Despite its notoriety, thalidomide is still used for treating multiple myeloma and leprosy under very strict control. However, the mystery of its role in causing birth defects remained murky until 2010, when a study identified the protein Cereblon as a direct target of thalidomide. Researchers found that Cereblon works as an E3 ligase – meaning it tags other proteins to mark them for destruction – and that thalidomide disrupts that activity, causing deformities in zebrafish and chicks. A later study discovered that thalidomide forces Cereblon to tag a critical protein called SALL4 that turns on the genes responsible for limb development, providing a molecular reasoning behind the thalidomide scandal of the 1960s.

E3 ligases have been the center of attention in a rapidly developing area of therapeutics known as targeted protein degradation, which involves hijacking E3 ligases to mark disease-causing protein “targets” for destruction. A popular way to accomplish such a feat is through a PROTAC, or proteolysis-targeting chimera. In PROTACs, one half binds the E3 ligase and the other half binds the target, bridging the gap between the two proteins and giving the E3 ligase an opportunity to destroy a protein that causes disease. Traditional drugs often work by binding the small, specific pocket that gives a protein its activity, thereby shutting it down. However, not all troublesome proteins have such pockets and are considered “undruggable” by conventional drug design. PROTACs can avoid this issue by binding anywhere on the target, blowing the field wide open to target notorious proteins long-thought to be “undruggable”.

Cartoon of a PROTAC drug that binds an E3 ligase and a protein target to trigger target destruction.
Cartoon of a proteolysis-targeting chimera (PROTAC). Created with Biorender.com.

The concept of a PROTAC was first presented in 2001. Over a decade later, the first set of PROTAC designs targeting well-known, disease-causing proteins were unveiled. Using its interaction with thalidomide, Cereblon remains one of the major E3 ligases harnessed for PROTACs today. As of January 2023, at least eighteen PROTACs have entered clinical trials. Two such PROTACs – both of which hijack Cereblon – are in Phase II or III clinical trials and take their aim at well-established protein targets in prostate and breast cancer.
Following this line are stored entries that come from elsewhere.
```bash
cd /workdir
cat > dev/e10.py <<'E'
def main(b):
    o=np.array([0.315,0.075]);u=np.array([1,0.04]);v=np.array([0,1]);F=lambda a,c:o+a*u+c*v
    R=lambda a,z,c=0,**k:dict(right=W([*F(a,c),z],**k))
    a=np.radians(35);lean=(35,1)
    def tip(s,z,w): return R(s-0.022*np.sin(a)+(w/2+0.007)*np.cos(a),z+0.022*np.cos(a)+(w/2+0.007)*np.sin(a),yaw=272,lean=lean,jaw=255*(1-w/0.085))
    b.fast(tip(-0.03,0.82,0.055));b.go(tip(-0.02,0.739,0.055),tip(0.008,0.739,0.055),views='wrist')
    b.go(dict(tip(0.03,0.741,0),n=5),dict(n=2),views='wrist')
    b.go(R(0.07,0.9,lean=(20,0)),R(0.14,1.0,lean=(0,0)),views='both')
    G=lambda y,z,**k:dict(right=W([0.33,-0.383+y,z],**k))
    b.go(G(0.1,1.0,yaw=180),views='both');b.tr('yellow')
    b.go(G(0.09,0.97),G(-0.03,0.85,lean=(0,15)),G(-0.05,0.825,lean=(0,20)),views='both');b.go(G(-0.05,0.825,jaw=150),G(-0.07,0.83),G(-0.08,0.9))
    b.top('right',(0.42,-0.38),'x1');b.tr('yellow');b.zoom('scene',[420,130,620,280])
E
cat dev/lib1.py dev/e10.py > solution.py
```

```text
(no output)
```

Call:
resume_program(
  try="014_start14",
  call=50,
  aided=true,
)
Major concerns for PROTACs include their structure and size, which are unlike traditional drugs,  as well as their potential to destroy the target protein in healthy tissues. A recent study investigated the opposite side of the PROTAC. Researchers scoured the hundreds of E3 ligases to identify 76 that could be successful in new PROTAC designs based on whether they have known binder molecules, are less abundant in healthy tissue, are highly abundant in cancerous tissue, and more. By having an expanded repertoire of E3 ligases at their disposal, scientists can design PROTACs tailored to a disease and minimize the chance of side effects. Even as the targeted protein degradation field turns its gaze towards other E3 ligases, PROTACs that harness the unique interaction between Cereblon and thalidomide continue to pave the way through clinical trials as the leaders in this new class of therapeutics.